So eine Klimaanlage ist eine feine Sache – sollen doch draußen alle nach Luft japsen, im Auto ist es herrlich kühl! Aber: Der ADAC rät, die Differenz zwischen Innen- und Außentemperatur nicht größer als sechs Grad Celsius werden zu lassen. Andernfalls drohen Kreislaufprobleme und Erkältungen. Auf Kurzstecken können Sie auf die Klimaanlage verzichten und das Fenster öffnen, das spart Kraftstoff. Die Luftauslässe der Klimaanlage richten Sie nur auf bekleidete Körperpartien – sonst können Sie sich schnell eine Erkältung einfangen.

  • Durchlüften

Vor dem Start sollten Sie bei stark aufgeheiztem Innenraum alle Türen öffnen und für Durchzug sorgen. Das empfiehlt sich übrigens auch bei vorhandener Klimaanlage. Vorsicht ist allerdings geboten, wenn man während der Fahrt die Seitenfenster aufreißt, um Fahrtwind ins Auto kommen zu lassen. Die Zugluft kann für einen steifen Nacken oder Erkältungen sorgen. Außerdem steigt der Geräuschpegel erheblich, das sorgt bei manchen Fahrern für zusätzlichen Stress.

  • Parken

Ein schattiges Parkplätzchen ist natürlich Gold wert – bedenken Sie aber, dass die Sonne wandert. Wenn Sie in der prallen Sonne parken müssen, helfen silberbeschichtete Matten auf der Windschutzscheibe – sie reflektieren die Sonnenstrahlen und das Innere des Autos erhitzt sich nicht ganz so stark.

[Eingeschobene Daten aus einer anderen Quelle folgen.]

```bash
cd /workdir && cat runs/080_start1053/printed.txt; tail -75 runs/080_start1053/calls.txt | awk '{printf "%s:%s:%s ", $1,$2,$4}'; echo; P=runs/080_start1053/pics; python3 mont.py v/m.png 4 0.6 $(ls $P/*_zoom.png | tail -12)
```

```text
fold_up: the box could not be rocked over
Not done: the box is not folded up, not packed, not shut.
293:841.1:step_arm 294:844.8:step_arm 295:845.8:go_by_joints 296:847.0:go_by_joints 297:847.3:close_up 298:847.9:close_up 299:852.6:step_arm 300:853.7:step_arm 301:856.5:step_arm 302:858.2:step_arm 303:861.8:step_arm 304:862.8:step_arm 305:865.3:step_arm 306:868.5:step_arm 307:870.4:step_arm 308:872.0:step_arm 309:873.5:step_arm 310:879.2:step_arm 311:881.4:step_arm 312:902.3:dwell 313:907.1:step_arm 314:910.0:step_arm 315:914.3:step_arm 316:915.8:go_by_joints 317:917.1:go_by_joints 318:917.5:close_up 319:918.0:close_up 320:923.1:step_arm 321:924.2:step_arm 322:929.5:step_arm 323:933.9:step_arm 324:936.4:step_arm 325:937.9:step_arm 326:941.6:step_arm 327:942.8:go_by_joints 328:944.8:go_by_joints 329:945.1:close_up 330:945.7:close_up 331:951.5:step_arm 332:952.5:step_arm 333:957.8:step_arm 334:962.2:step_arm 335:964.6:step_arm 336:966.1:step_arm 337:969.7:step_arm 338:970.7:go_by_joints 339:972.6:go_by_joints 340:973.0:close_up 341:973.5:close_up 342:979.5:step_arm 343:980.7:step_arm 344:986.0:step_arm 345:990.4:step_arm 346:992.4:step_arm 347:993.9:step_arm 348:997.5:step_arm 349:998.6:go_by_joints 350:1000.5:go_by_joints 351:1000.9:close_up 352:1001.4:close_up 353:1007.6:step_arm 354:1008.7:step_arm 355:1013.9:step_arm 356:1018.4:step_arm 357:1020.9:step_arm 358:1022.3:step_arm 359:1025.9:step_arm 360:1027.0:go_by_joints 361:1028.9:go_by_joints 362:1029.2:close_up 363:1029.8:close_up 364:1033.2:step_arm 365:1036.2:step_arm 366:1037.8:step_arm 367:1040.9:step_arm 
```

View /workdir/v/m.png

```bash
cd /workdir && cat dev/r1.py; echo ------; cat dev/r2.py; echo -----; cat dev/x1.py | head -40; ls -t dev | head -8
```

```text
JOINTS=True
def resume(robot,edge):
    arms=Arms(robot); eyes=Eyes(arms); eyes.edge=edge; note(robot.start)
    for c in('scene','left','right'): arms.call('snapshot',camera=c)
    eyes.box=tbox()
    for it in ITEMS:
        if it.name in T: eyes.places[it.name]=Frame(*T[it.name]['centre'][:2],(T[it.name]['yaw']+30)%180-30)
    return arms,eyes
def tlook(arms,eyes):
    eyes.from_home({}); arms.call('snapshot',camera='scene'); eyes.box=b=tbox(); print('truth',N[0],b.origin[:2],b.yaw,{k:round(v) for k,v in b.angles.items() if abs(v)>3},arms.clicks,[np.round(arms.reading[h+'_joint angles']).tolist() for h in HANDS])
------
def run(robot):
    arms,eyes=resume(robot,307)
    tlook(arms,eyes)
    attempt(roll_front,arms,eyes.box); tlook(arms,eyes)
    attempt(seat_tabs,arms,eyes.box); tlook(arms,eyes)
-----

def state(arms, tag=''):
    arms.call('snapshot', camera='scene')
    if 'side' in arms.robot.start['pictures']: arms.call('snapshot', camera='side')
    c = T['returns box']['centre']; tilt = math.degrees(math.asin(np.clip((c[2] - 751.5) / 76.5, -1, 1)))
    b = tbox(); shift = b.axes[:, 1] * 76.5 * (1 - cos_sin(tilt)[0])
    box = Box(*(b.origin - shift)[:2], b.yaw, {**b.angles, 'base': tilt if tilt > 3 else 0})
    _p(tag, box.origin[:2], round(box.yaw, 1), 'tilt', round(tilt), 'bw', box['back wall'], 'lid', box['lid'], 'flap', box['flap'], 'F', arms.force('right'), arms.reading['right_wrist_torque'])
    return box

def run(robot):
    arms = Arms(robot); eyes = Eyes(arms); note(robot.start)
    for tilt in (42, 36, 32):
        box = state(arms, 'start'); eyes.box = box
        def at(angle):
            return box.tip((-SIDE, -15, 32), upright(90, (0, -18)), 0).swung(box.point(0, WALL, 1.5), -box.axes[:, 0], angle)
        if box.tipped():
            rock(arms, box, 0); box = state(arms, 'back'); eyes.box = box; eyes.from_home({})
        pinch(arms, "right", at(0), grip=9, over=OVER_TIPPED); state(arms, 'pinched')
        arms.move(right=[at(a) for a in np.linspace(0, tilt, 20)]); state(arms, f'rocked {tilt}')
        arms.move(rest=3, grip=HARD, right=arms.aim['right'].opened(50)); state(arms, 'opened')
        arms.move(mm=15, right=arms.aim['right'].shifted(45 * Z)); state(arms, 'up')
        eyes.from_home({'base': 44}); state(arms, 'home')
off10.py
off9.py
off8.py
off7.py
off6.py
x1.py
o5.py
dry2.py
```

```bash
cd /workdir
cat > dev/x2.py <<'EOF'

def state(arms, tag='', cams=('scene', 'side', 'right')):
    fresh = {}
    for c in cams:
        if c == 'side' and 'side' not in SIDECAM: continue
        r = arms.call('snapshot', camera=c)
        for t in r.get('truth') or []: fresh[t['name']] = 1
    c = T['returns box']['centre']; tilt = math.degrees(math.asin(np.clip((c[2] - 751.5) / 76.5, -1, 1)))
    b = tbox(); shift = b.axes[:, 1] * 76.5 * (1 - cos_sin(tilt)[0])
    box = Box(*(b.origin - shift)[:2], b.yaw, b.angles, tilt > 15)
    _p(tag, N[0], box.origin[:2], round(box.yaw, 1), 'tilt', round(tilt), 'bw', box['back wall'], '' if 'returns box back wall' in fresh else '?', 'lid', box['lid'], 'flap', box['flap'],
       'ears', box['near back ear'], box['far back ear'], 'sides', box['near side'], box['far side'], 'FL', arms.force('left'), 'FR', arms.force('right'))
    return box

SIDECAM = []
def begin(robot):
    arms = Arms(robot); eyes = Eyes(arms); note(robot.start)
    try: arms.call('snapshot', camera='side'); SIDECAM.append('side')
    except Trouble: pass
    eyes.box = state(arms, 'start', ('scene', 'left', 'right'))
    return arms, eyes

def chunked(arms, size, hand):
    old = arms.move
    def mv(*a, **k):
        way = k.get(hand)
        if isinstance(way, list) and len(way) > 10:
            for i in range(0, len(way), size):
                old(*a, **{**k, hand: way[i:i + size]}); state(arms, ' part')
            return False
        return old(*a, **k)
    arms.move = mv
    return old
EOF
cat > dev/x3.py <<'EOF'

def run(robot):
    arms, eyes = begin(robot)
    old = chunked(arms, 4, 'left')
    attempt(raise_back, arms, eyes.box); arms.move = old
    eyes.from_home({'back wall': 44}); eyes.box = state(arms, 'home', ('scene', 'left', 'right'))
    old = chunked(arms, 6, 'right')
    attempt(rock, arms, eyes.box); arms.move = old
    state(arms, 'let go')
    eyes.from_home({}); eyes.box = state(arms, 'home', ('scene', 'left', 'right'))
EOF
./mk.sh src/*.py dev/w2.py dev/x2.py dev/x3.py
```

Alternativ kann ein Sonnenschutzkarton an der Innenseite der Scheibe angebracht werden.

  • Tanken

Tanken Sie den Wagen bei hohen Temperaturen nicht randvoll: Kraftstoff dehnt sich in der Hitze aus (bei 50 Liter um etwa einen Liter). Das Benzin kann dann über Tankdeckel oder Entlüftungsrohr auslaufen und sich im Extremfall beim Losfahren entzünden.

  • Getränke

Bei großer Hitze muss der Flüssigkeitsverlust ausgeglichen werden, ansonsten kann es Kreislaufprobleme geben. Auf langen Fahrten kommen die Flaschen am besten in eine Kühltasche. Vermeiden Sie allerdings eiskalte Getränke, auch wenn sie noch so verlockend sind – dadurch schwitzen Sie nur noch mehr. Wasser, Saftschorlen oder Kräutertee haben sich bei Hitze als ideale Durstlöscher erwiesen.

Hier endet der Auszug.